一只小雏鸟在梦中张开嫩嫩的喙,打了个呵欠,继而又将头挨着其他雏鸟,甜甜睡去,月色皎洁,安详如斯。
今夏禁不住满足地轻声叹息,看见陆绎伸手要去抚摸小雏鸟,连忙把他的手拦回来。
“不能碰,你一碰,雏鸟身上就有人的气味,她爹娘就不要它了。”她压低声音,很认真地对他道。
陆绎垂目看了眼自己被她抓住的手,目中透出些许好玩:“我就轻轻地摸一摸。”
“不行,千万不能碰!”
她把他的手紧紧攥住,摇摇头。
“就一下?”他故意道。
“一下也不行!”
她听见不远处传来水鸭子焦急地嘎嘎声,应该是心系雏鸟却又不敢接近,便硬拖着陆绎原路退了出来。

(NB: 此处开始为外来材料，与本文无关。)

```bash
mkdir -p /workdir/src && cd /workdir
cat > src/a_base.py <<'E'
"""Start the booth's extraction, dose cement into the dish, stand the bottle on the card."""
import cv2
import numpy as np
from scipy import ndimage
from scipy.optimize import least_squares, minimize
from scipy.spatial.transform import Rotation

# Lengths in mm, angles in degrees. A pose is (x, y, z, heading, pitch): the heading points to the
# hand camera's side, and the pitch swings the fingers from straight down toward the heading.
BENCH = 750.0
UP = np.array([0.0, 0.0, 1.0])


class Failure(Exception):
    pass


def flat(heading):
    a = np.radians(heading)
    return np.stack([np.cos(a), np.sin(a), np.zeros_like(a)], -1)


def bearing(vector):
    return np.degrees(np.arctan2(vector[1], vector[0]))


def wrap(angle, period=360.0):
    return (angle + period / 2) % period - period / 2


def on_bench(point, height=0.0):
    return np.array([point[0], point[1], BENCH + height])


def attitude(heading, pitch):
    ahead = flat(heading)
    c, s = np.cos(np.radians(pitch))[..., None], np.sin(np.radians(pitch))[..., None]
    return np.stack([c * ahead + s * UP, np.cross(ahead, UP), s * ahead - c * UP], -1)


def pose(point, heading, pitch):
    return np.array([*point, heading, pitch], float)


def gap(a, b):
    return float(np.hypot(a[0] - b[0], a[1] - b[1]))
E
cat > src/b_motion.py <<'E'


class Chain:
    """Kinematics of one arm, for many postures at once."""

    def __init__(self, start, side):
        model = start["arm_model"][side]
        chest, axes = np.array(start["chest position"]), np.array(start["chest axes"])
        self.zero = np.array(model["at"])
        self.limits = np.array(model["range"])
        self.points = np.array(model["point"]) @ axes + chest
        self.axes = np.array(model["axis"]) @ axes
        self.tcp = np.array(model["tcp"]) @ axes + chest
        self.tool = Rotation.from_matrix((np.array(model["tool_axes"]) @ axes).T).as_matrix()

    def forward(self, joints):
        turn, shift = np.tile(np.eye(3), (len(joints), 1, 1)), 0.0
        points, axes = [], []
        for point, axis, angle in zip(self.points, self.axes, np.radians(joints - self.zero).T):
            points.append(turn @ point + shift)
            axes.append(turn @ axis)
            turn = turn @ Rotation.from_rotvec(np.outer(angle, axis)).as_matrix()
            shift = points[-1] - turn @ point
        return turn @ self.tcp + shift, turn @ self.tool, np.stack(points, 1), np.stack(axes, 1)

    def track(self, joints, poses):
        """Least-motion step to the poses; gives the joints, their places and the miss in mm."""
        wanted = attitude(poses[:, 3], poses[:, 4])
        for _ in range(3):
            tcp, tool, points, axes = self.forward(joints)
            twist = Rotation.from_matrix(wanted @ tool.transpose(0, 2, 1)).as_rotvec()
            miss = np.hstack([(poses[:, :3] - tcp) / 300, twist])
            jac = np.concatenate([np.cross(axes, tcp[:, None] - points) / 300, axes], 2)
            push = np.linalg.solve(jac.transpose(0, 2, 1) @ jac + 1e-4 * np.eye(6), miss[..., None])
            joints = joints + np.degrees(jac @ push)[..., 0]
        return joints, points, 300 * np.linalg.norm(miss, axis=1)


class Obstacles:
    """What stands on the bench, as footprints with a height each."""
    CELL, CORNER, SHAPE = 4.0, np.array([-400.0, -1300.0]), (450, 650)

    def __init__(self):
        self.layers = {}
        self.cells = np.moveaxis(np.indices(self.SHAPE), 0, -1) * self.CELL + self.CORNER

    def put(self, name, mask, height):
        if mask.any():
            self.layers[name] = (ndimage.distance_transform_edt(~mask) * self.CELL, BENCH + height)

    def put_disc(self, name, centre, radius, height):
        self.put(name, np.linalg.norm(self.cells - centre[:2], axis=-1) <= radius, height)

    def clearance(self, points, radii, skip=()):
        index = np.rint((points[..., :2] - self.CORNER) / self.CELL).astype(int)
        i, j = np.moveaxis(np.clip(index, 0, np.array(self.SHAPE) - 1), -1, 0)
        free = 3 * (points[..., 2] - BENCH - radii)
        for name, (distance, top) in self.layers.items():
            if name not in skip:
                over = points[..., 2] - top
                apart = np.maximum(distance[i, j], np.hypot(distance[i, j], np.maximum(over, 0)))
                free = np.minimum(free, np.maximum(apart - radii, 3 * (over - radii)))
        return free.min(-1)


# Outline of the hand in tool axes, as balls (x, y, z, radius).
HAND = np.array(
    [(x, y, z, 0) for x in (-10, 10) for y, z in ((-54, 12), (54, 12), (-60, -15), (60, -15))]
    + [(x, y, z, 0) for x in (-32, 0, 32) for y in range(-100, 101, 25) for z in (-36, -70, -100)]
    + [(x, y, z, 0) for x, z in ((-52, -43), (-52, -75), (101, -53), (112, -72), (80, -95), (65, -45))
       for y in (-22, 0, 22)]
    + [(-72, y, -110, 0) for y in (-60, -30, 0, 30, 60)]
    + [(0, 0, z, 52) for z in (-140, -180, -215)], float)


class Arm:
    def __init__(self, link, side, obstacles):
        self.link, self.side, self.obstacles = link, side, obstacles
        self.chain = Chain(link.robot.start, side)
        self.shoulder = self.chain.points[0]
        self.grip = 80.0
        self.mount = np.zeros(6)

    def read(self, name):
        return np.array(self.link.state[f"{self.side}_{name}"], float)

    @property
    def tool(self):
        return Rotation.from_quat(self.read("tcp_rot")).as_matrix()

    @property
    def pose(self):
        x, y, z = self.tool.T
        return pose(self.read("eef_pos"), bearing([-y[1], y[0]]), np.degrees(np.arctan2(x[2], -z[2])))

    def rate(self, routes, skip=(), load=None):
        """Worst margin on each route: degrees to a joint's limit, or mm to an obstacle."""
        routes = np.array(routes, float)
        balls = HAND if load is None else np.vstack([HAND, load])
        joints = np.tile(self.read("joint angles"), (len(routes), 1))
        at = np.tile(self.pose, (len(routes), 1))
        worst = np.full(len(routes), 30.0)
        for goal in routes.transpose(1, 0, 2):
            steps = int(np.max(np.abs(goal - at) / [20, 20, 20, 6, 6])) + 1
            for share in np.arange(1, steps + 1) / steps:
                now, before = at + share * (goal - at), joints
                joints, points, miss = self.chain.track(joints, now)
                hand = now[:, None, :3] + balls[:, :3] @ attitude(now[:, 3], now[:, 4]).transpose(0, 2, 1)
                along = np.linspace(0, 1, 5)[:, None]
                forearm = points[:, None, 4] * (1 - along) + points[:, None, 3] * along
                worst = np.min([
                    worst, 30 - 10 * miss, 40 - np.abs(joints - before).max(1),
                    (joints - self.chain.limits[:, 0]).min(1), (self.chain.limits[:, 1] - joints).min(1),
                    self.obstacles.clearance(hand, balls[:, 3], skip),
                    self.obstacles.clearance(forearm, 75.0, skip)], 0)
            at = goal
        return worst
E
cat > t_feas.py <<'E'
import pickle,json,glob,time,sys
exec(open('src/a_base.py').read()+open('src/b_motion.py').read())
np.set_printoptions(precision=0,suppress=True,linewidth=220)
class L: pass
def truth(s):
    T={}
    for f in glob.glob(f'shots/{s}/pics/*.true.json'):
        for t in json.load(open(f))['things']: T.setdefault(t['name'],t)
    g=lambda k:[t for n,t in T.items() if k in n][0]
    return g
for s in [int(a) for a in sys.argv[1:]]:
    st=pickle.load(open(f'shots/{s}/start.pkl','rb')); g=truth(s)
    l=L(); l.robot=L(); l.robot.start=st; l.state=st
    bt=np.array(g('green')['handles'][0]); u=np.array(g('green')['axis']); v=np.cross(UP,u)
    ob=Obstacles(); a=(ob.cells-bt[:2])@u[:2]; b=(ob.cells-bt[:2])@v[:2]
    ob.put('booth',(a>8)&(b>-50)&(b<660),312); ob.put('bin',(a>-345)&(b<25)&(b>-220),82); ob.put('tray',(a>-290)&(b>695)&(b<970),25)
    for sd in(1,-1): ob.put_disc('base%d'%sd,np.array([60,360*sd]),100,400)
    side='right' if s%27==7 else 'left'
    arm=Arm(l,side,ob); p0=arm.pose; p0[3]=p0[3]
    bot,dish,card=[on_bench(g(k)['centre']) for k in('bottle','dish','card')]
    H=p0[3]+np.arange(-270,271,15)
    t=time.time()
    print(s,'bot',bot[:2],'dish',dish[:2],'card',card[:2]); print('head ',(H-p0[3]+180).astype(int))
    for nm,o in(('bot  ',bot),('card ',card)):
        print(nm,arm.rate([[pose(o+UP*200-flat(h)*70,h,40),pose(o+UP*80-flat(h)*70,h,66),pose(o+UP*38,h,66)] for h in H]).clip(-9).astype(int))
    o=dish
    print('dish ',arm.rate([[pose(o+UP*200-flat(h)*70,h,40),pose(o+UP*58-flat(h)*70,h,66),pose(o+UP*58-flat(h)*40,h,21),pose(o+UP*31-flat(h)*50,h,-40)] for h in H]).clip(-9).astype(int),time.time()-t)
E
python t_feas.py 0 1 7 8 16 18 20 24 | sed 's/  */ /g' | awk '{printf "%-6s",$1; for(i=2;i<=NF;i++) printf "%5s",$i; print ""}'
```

待回到河滩上,她才发觉陆绎的衣袖被自己攥得不成样子,赶忙松了手,歉然道:“一时情急,大人您别见怪。”
陆绎慢条斯理地理了理衣袖,瞥了她一眼,并未说话,旋身跃上那条搁浅的小船,在她方才坐过的地方坐下来。
“看见那条船了么?”他指向今夏看见的那艘座船。
今夏站在船侧,点了点头:“看见了。”
“你可知晓船上的人是谁?”
“不知道……”今夏刚说完这句,忽然猛地明白,“莫非,就是京城来的那个人。”
陆绎微微一笑:“你可知,他为何要来扬州?”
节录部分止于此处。